The story of the Scottish election, much like budget spending commitments, probably revolves around Glasgow. The SNP dreamed of an overall majority and had to endure that dream slipping from hoping for being the biggest party, through accepting Labour being the biggest party to the nightmare of yet another five years of Labour hegemony in Scotland’s largest city.

It is testament of course to the SNP’s ambition, and Labour’s lack of therein, that national election results that see the current governing party winning the most council seats in the nation as a disappointment. The SNP has overall control of Dundee and Angus, and made gains in Aberdeenshire, Edinburgh and Glasgow. Not too shabby for a Government forced into making cuts. Mind you, if you make an election all about one city before voting begins, don’t complain if journalists make the result all about that city even if the result doesn’t go your way.

The Tories cemented their position as Scotland’s third party and will enjoy being the kingmakers on many a council. Cue bread and butter issues, common sense politics and Ruth Davidson doing her best Annabel Goldie impression. It was far from a disaster for the new kickboxing leader, if a long way short of ‘kickass’.

Disaster is the only word that can be used for how the Lib Dems fared, dropping from 151 councillors to a lowly 71, wiped out in too many areas to mention. It is genuinely sad to see the ashen faces of those innocent souls who have lost their jobs as a direct result of the Faustian pact made by Nick Clegg and co. This is the front line of the mauling of the Liberal Democrats and there seems to be no end in sight of the resentment Scots feel for their propping up of Cameron’s government.

The flip side of this Lib Dem ‘ArmaCleggon’ is that the Greens are finding spaces to get eager bums on Council seats. Edinburgh Greens doubled in number to six, there are more Greens in Glasgow than Lib Dems and Tories combined, there’s a shiny Stirling Green in the shape of Mark Ruskell where Lib Dems were wiped out and Martin Ford returns as an Aberdeenshire councillor. A good night and an overdue foothold for a party that could yet push on from there.

So where does this leave things then?

The SNP has clearly not had the magic springboard from which it can take significant momentum into the independence referendum campaign. Given we are still 2+ years away from this referendum, I’m not entirely sure how important this is and have to wonder if this narrative was merely an angle to make an otherwise lacklustre council election more interesting.

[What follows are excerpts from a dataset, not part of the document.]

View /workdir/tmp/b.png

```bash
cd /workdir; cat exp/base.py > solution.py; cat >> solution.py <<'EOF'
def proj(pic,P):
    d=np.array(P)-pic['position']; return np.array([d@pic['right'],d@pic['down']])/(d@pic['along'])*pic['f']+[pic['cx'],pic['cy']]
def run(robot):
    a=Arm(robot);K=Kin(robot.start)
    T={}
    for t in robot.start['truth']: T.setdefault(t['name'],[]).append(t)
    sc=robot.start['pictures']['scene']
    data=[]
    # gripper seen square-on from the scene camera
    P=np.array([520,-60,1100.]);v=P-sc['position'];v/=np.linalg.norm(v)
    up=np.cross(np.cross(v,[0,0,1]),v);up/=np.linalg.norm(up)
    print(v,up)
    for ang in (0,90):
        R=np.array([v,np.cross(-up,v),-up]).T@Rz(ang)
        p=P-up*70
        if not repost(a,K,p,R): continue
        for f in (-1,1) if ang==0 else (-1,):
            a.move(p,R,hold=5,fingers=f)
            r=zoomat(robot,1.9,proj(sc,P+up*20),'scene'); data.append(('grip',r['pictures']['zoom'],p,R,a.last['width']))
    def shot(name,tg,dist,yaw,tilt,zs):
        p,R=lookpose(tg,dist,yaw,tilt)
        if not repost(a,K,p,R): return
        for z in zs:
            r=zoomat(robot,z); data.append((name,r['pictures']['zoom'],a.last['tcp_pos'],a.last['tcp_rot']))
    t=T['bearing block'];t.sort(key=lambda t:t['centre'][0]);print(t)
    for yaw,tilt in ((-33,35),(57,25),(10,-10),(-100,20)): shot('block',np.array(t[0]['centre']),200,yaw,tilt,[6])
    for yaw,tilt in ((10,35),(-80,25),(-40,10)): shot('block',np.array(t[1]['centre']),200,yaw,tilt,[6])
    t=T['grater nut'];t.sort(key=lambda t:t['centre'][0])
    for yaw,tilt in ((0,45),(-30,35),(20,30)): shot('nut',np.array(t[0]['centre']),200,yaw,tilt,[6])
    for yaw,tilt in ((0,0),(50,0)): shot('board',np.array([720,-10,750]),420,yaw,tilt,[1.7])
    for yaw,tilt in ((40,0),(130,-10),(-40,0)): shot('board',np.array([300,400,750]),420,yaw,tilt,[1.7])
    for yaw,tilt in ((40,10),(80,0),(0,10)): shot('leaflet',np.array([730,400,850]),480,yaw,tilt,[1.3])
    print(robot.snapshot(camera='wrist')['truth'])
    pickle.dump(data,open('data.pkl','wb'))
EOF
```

That said, despite finishing first nationally, the strategy clearly went wrong somewhere – expecting three councillors in Govan and ending up with one doesn’t sit right and standing two councillors in Leith and only getting the more junior one in (possibly due to spelling order) is a gaffe. McVey finished ahead of Deputy Lord Provost Rob Munn and it’s very sad to not see Rob back in Edinburgh Council. Shooting for the moon and promising political earthquakes are one thing, but schoolboy errors can’t afford to be made in two years time.

For Labour, this has to be a good night for Johann Lamont. Whether the increase in Labour’s share of the vote was directly her doing or not, she has led a Labour party that has ruffled SNP feathers, if not quite rattled their cage. That, in the conext of the past few years, is clear progress. Furthermore, a Labour machine that looked like it was antiquated and running on fumes has clearly been bashed into shape and refuelled to such an extent that it got the vote out where it counted, delivering overall control at Renfrewshire, West Dunbartonshire and North Lanarkshire councils. And Glasgow, of course.

It’s probably best to finish by reflecting on a point that the SNP is pushing hard, quite probably to move the news agenda away from the confidence-sapping, bruising defeat in Glasgow.

Mid-term elections tend to involve the public giving the governing party a kicking, that’s certainly what happened in England & Wales. Well, the SNP has governed Scotland for five years, most Scots consider Holyrood to be the primary Parliament and yet, they rewarded the SNP with more councillors than 2007 and the highest vote share.

So, a solid result for the SNP, a good night for Labour, reasons to be optimistic for the Greens, ambivalence for the Tories and penguin pie for everybody else.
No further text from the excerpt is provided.